Application 17/682,740 is a continuation of application No. 15/790,978, filed on Oct. 23, 2017, granted, now 11,259,998.
Claims priority of provisional application 62/413,214, filed on Oct. 26, 2016.
Claims priority of provisional application 62/413,237, filed on Oct. 26, 2016.
Claims priority of provisional application 62/413,200, filed on Oct. 26, 2016.
Claims priority of provisional application 62/413,205, filed on Oct. 26, 2016.
Claims priority of provisional application 62/413,189, filed on Oct. 26, 2016.
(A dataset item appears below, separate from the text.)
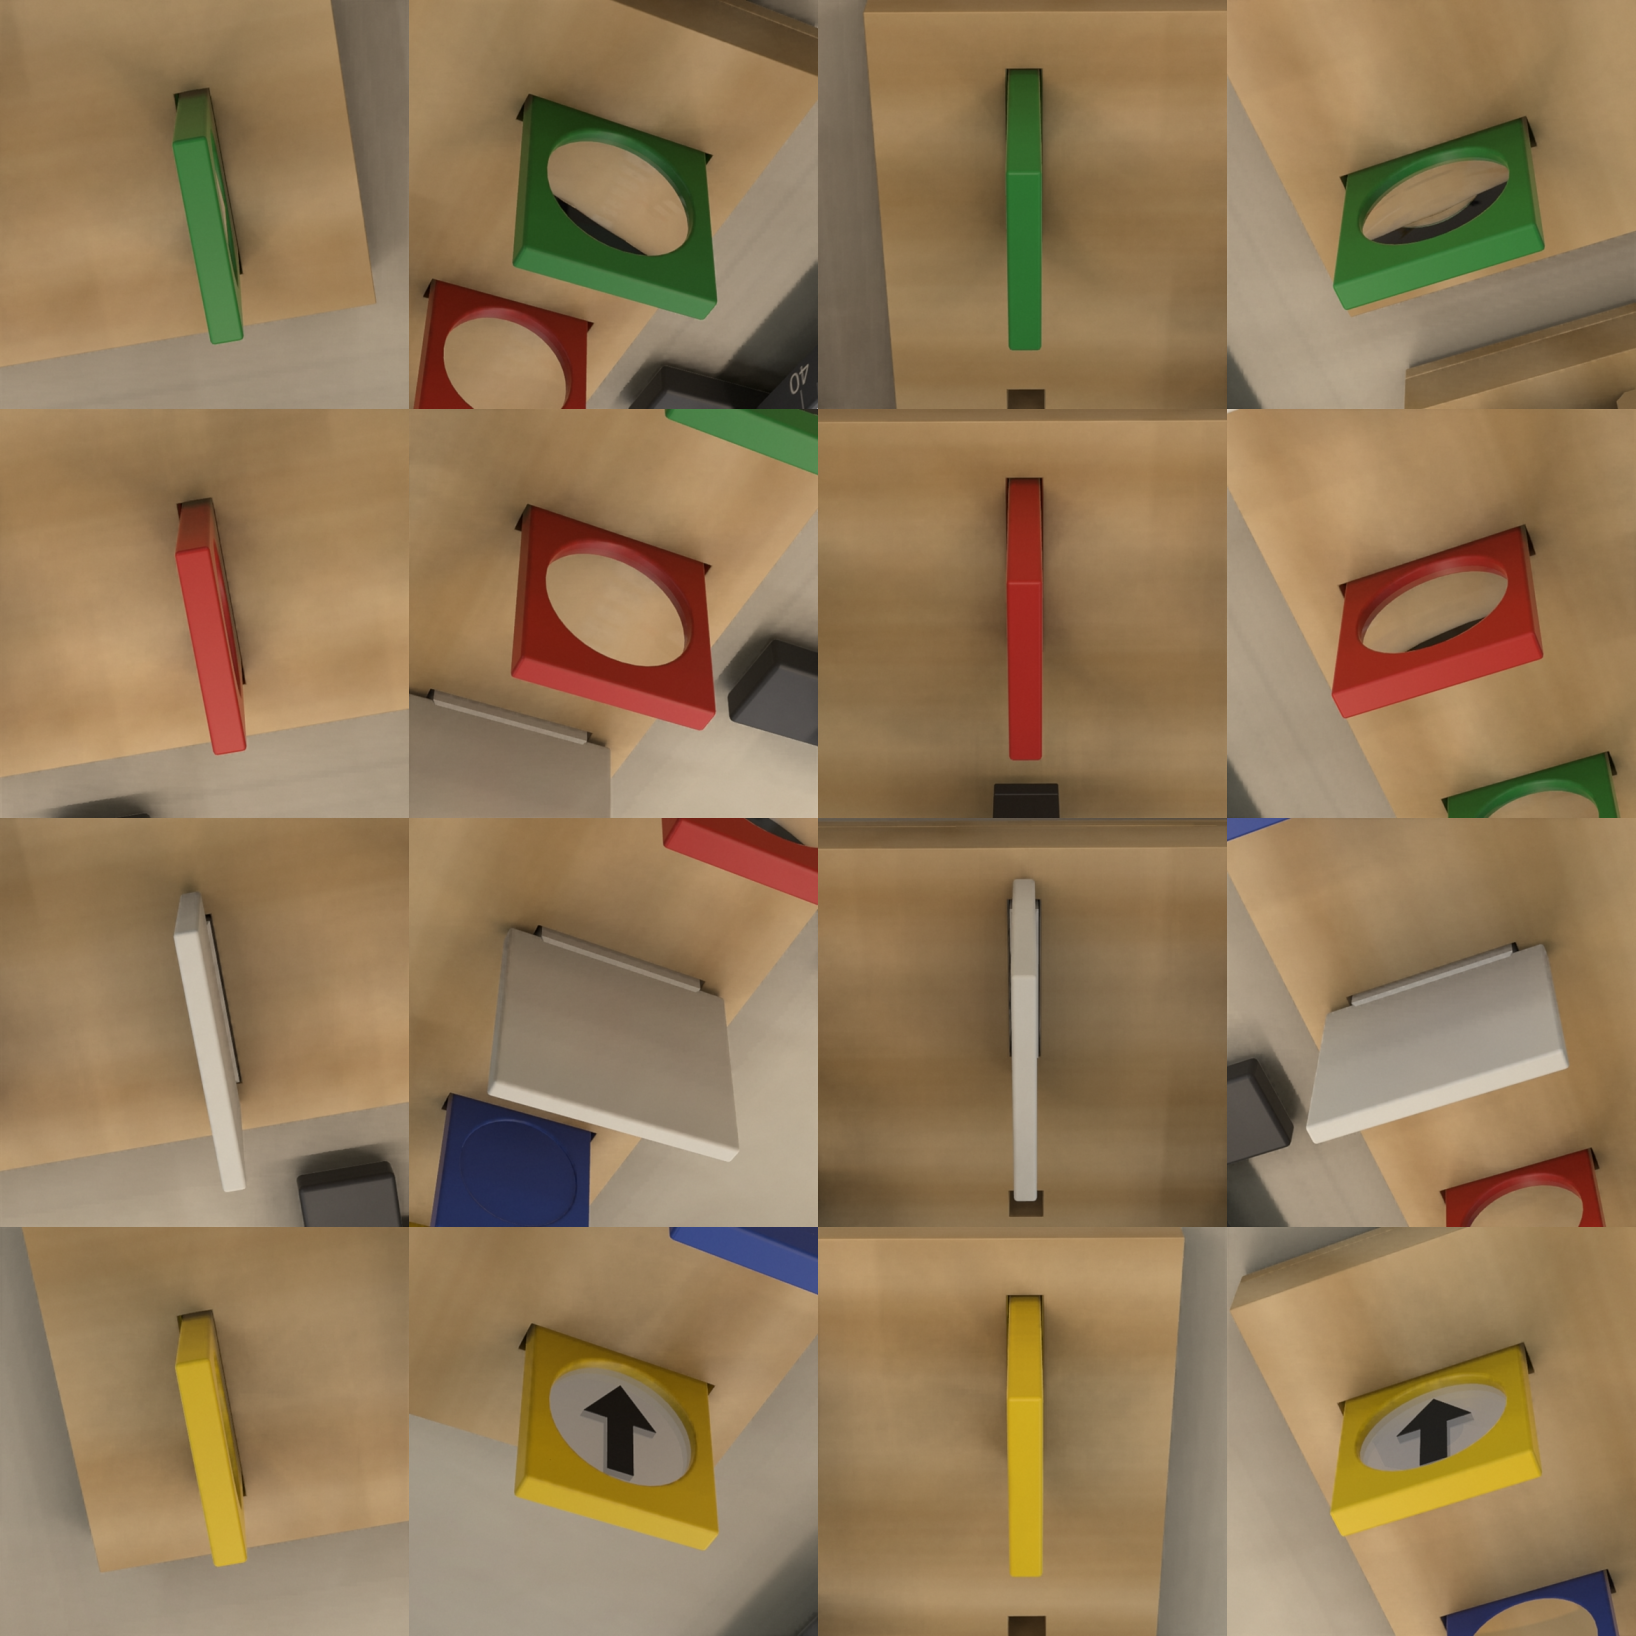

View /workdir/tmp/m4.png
Claims priority of provisional application 62/413,229, filed on Oct. 26, 2016.
Claims priority of provisional application 62/413,222, filed on Oct. 26, 2016.
Prior Publication US 2022/0175633 A1, Jun. 9, 2022
This patent is subject to a terminal disclaimer.
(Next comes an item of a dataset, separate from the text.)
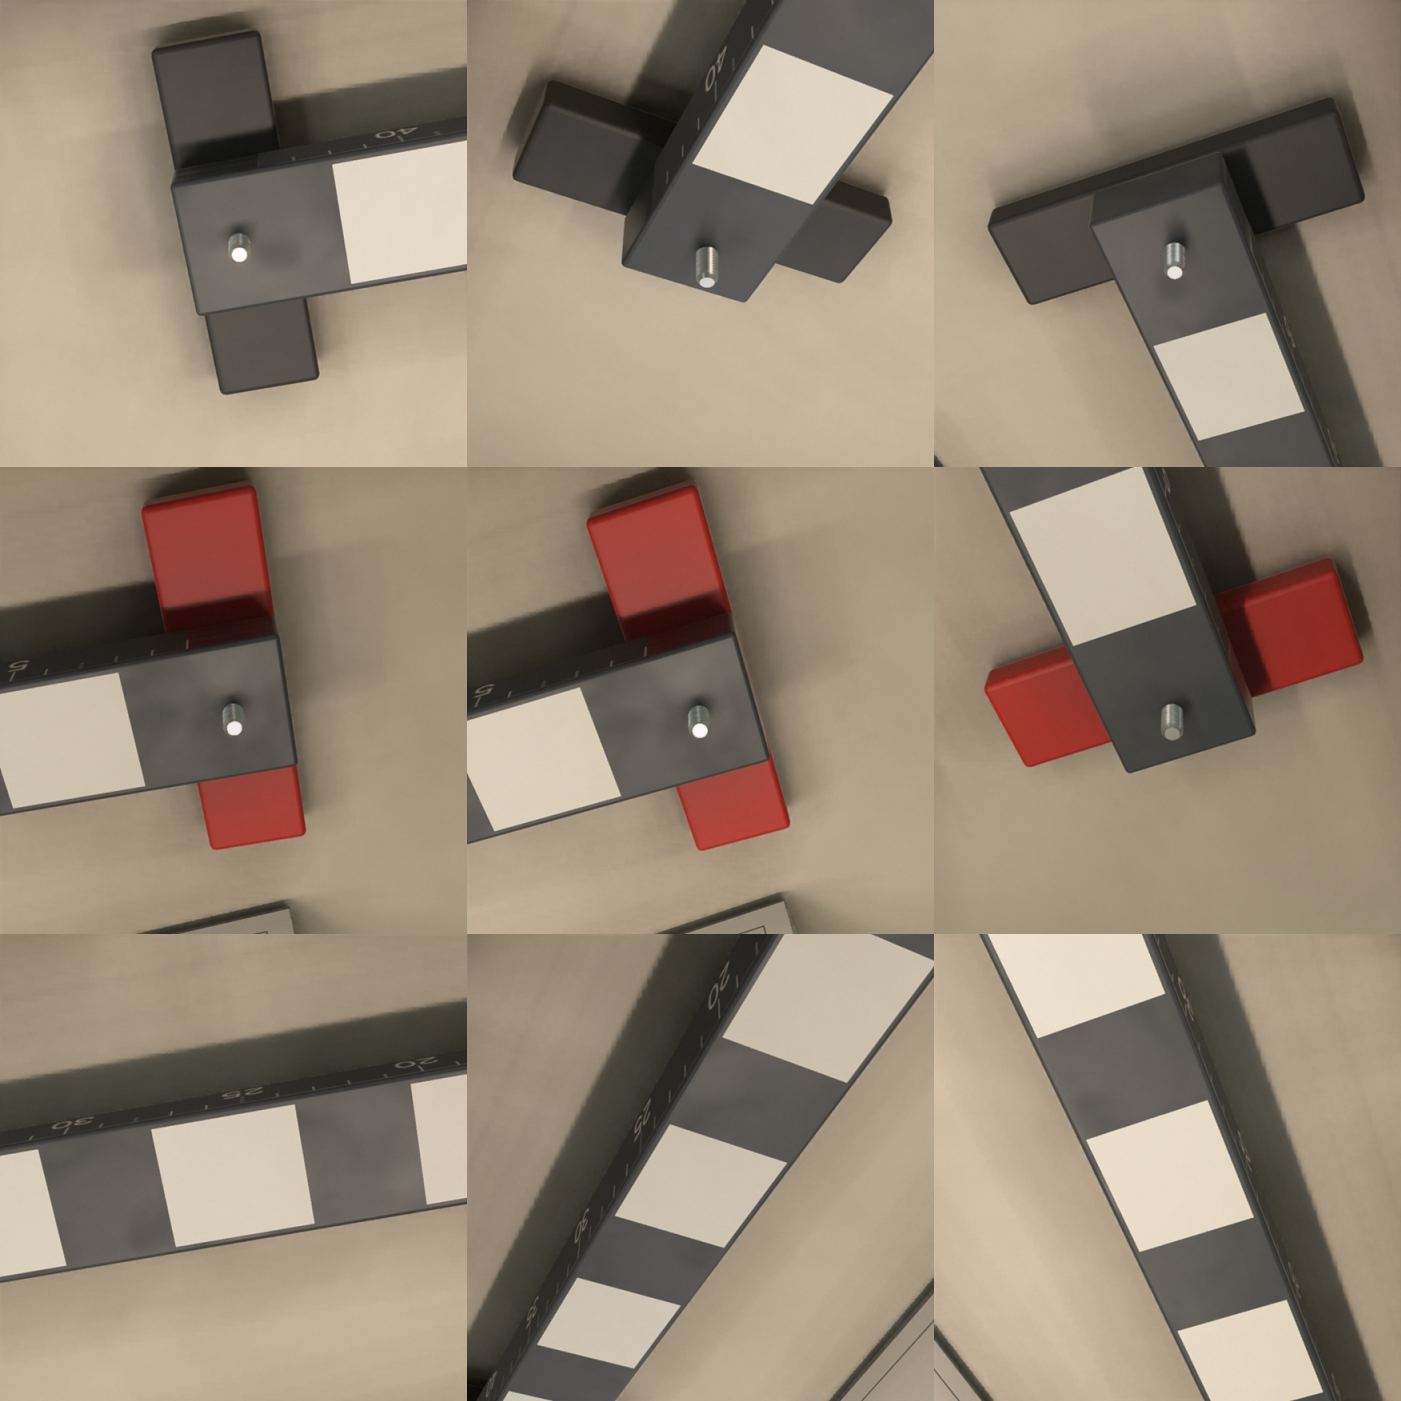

Int. Cl. A61C 19/06 (2006.01); A61K 8/02 (2006.01); A61K 8/06 (2006.01); A61K 8/22 (2006.01); A61K 8/31 (2006.01); A61K 8/34 (2006.01); A61K 8/81 (2006.01); A61K 8/86 (2006.01); A61K 8/92 (2006.01); A61N 5/06 (2006.01); A61Q 11/00 (2006.01); A61Q 11/02 (2006.01)
CPC A61K 8/064 (2013.01) [A61C 19/066 (2013.01); A61K 8/0216 (2013.01); A61K 8/062 (2013.01); A61K 8/22 (2013.01); A61K 8/31 (2013.01); A61K 8/345 (2013.01); A61K 8/8111 (2013.01); A61K 8/86 (2013.01); A61K 8/92 (2013.01); A61N 5/0603 (2013.01); A61N 5/062 (2013.01); A61Q 11/00 (2013.01); A61Q 11/02 (2013.01); A61K 2800/42 (2013.01); A61K 2800/81 (2013.01); A61K 2800/87 (2013.01); A61K 2800/884 (2013.01); A61K 2800/92 (2013.01); A61N 2005/0606 (2013.01); A61N 2005/0663 (2013.01)] 20 Claims
OG exemplary drawing
 
1. A multi-phase oral composition comprising:
a) from about 0.9% to about 40%, by weight of the multi-phase oral composition, of an aqueous phase having a bleaching agent, wherein the amount of the bleaching agent in the multi-phase oral composition is from more than 0.5% to about 20%;
b) a hydrophobic phase comprising from about 50% to about 99.1%, by weight of the multi-phase oral composition, of petrolatum having a drop melting point from about 30° C. to about 90° C. as measured by ASTM D127-08.